Allergy/Immunology

Question 1

Best way to exclude antibody deficiency

Answer 1

check for specific antibodies to haemophilus, pneumococci and tetanus

Note: Immunoglobulins and subclasses can be normal in the setting of specific

Question 2

Henoch-Schonlein Purpura is an immune complex type 2 hypersensitivity reaction T/F

Answer 2

False - type 3; not 2

Question 3

What are some features of non IgE mediated food allergy?

Answer 3

Eczema
FTT
Irritability
Reflux

Question 4

What lab is abnormal in hereditary angio edema C3 or C4?

Answer 4

C4 will be low

C3 is always normal

Question 5

Post strep glomerulonephritis is what type of hypersensitivity?

Answer 5

Type III - immune complex deposition

Other Type III: SLE, serum sickness, reactive arthritis
Immune complex deposition

Question 6

Example of a type I hypersensitivity reaction?

Answer 6

Anaphylaxis

Mediated by mast cells

Question 7

Type II hypersensitivity reaction examples?

Answer 7

Autoimmune haemolytic anaemia

Rheumatic heart disease

Question 8

What are type IV hypersensitivity reactions mediated by?

Answer 8

T cell

Examples: contact dermatitis, Mantoux test , GVHD, rheumatoid arthritis

Question 9

Different reasons for patch vs skin prick testing?

Answer 9

Patch is for late phase reactions - contact dermatitis to latex for example , drug allergies
Skin prick is for IgE mediated immediate reactions

Question 10

DiGeorge syndrome is assoc with what immuno abnormality?

Answer 10

Absent T cells

Note: may have normal serum immunoglobulins but low antibody responses.

Question 11

Bruton’s disease is assoc with what immuno abnormality?

Answer 11

Absent mature B cells

This results in panhypogammaglobulinemia

Question 12

Cow’s milk protein intolerance can manifest as anaphylaxis and shock T/F

Answer 12

T

Can also have other features of allergy without anyphylaxis

Question 13

Rheumatoid arthritis is what type of hypersensitivity reaction?

Answer 13

Type IV

Note: as are contact dermatitis, Mantoux test , GVHD
Involves T cell antigens, delayed

Question 14

What leukotrienes are involved in anaphlyaxis?

Answer 14

B4, C4, D4 and E4

NOT A4

Question 15

In anaphylaxis what % of patients will have a repeat episode within 8 hours?

Answer 15

More than 20%

Question 16

What is the prevalence of food allergies in westernised countries?

Answer 16

About 5%

Question 17

What pneumococcal vaccine protects against more serotypes the conjugated or unconjugated?

Answer 17

Unconjugated (30-40 serotypes)

Note: conjugated is only 13 serotypes

Question 18

What system is most commonly affected by IgE mediated cows’ milk protein allergy?

Answer 18

Skin

Question 19

What system is most commonly affected by non IgE mediated cows’ milk protein allergy?

Answer 19

GI

Note: non IgE is delayed hypersensitivity

Question 20

How is scombroid fish allergy mediated?

Answer 20

It is a histamine overdose - it occurs as a result of bacterial overgrowth producing the scombroid toxin.

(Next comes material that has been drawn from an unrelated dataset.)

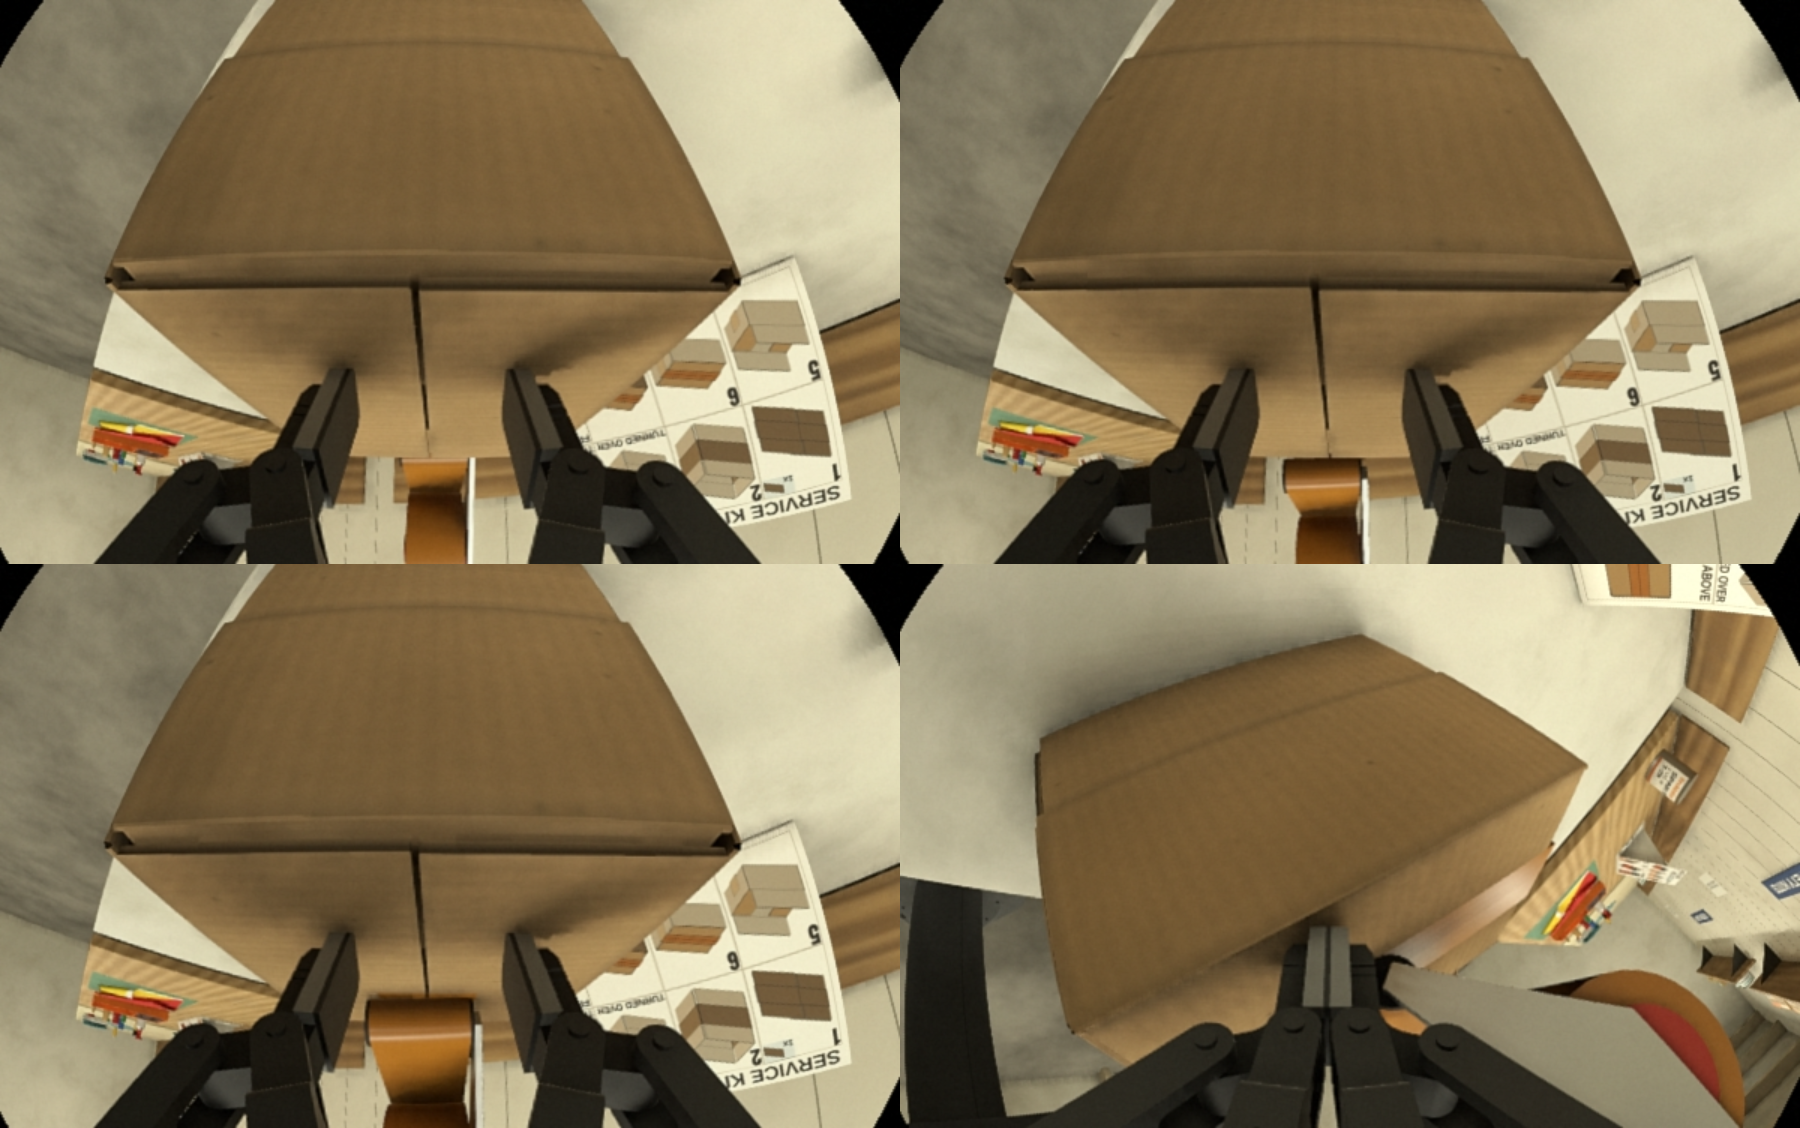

Note: it is not IgE mediated and not a true allergy but an overdose as stated above

Question 21

What is the inheritance of chronic granulomatous disease?

Answer 21

X linked

Question 22

What are the typical organisms that cause infections in patient with chronic granulomatous disease?

Answer 22

Catalase positive

Remember as PLACESS for cats
Pseudomonas
Listeria
Aspergillus
Candida
E coli
S aureus 
Serratia

Question 23

What cell type is deficient in chronic granulomatous disease? How does it typically present?

Answer 23

Phagocytes

Deep abscess, skin infections and pneumonia due to catalase + organisms. Can also present with colitis

Question 24

How is cyclic neutropenia diagnosed?

How does it present?

Answer 24

Twice weekly full blood counts for 8 weeks (this is the only method to diagnosis!)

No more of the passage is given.